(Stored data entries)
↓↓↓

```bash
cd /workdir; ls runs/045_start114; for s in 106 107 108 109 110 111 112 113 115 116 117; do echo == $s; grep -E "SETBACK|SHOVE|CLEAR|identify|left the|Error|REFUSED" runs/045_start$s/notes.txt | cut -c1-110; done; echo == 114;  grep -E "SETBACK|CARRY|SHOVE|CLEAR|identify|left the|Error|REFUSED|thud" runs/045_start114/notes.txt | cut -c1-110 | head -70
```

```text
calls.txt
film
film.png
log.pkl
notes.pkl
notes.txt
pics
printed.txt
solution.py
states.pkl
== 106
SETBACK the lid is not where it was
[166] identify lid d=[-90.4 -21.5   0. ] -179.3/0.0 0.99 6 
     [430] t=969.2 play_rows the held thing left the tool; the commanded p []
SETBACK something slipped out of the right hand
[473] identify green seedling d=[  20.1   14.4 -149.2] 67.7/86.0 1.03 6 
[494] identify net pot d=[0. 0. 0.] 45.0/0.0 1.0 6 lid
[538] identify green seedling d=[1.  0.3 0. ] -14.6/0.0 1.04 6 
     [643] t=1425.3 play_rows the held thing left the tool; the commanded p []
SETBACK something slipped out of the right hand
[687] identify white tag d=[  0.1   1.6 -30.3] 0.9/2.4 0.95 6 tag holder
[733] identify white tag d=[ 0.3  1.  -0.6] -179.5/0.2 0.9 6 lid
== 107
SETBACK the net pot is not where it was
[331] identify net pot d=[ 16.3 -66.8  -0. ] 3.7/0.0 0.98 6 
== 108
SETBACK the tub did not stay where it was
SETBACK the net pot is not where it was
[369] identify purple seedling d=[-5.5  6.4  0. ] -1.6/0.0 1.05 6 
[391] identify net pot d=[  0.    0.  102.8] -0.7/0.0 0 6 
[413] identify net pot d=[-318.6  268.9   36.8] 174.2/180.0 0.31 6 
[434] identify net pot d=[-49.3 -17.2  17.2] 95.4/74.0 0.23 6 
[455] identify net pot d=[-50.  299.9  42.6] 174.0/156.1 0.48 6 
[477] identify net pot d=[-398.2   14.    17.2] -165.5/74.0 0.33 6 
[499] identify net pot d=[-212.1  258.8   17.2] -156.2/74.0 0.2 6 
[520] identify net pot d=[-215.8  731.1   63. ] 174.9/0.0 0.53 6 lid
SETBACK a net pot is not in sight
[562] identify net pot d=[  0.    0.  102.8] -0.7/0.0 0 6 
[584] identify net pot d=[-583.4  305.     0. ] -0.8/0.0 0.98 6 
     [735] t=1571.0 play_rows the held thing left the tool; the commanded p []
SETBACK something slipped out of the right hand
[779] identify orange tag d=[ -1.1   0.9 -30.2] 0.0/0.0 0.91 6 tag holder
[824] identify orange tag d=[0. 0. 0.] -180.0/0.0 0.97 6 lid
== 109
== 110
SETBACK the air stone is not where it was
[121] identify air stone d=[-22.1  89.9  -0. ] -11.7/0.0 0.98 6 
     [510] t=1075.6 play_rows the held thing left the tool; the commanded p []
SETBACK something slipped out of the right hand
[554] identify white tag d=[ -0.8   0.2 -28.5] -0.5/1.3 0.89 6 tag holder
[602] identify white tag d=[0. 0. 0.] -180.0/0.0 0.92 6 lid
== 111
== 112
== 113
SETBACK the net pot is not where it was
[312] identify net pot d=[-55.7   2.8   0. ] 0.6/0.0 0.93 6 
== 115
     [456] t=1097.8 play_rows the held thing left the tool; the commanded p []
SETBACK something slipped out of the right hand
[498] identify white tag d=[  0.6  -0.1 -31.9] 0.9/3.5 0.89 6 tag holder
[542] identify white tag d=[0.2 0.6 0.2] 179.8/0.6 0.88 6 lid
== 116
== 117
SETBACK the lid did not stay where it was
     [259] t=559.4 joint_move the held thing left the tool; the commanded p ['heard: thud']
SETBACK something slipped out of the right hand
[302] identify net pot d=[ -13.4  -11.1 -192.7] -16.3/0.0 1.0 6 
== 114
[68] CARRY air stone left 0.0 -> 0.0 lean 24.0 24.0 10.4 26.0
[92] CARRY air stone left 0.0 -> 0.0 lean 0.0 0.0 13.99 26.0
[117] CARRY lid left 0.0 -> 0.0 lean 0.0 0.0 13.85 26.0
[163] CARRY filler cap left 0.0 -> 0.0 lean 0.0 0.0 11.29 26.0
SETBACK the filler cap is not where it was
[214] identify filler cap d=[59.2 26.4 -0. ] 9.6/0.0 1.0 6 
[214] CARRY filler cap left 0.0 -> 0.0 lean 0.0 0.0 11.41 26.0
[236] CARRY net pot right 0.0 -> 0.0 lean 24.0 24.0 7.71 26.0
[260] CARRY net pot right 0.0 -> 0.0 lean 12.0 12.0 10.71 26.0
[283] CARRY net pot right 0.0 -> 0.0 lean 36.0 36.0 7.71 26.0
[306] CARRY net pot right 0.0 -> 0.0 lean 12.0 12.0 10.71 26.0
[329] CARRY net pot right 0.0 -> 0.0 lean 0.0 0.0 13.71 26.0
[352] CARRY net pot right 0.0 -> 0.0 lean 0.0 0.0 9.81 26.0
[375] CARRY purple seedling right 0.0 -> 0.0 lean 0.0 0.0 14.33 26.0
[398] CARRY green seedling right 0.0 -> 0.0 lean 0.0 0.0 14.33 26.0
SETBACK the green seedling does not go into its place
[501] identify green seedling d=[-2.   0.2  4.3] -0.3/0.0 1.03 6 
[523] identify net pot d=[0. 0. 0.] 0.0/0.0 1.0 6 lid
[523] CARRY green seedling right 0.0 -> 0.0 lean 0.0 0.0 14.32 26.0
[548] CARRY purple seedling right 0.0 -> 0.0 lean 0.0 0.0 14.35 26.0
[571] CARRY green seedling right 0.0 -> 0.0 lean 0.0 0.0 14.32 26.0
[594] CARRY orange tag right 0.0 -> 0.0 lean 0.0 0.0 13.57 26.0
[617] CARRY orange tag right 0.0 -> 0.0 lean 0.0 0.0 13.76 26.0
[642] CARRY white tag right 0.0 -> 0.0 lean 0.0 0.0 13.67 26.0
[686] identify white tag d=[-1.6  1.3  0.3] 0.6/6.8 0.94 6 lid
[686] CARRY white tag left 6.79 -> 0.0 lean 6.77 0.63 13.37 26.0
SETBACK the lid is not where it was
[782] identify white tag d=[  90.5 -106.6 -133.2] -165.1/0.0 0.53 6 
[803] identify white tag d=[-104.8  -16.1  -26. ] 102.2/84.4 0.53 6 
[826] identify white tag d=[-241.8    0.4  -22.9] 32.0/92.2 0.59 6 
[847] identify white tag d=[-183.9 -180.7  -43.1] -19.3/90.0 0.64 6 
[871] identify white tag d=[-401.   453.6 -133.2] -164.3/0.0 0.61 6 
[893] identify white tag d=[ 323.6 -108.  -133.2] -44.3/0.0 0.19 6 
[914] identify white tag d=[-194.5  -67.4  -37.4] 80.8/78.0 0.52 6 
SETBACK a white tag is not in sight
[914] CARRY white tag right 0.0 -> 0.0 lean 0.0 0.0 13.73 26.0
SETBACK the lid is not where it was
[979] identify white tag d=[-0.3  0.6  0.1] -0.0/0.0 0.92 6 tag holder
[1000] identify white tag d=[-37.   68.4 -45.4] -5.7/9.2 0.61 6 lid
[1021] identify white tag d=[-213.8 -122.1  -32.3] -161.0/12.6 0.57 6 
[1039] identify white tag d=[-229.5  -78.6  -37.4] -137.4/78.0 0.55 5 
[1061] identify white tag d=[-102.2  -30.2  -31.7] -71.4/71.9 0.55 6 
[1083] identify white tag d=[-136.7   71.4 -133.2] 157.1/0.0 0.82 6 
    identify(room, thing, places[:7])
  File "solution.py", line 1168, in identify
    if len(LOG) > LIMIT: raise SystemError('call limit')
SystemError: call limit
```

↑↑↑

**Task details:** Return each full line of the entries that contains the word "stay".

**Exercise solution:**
SETBACK the tub did not stay where it was
SETBACK the lid did not stay where it was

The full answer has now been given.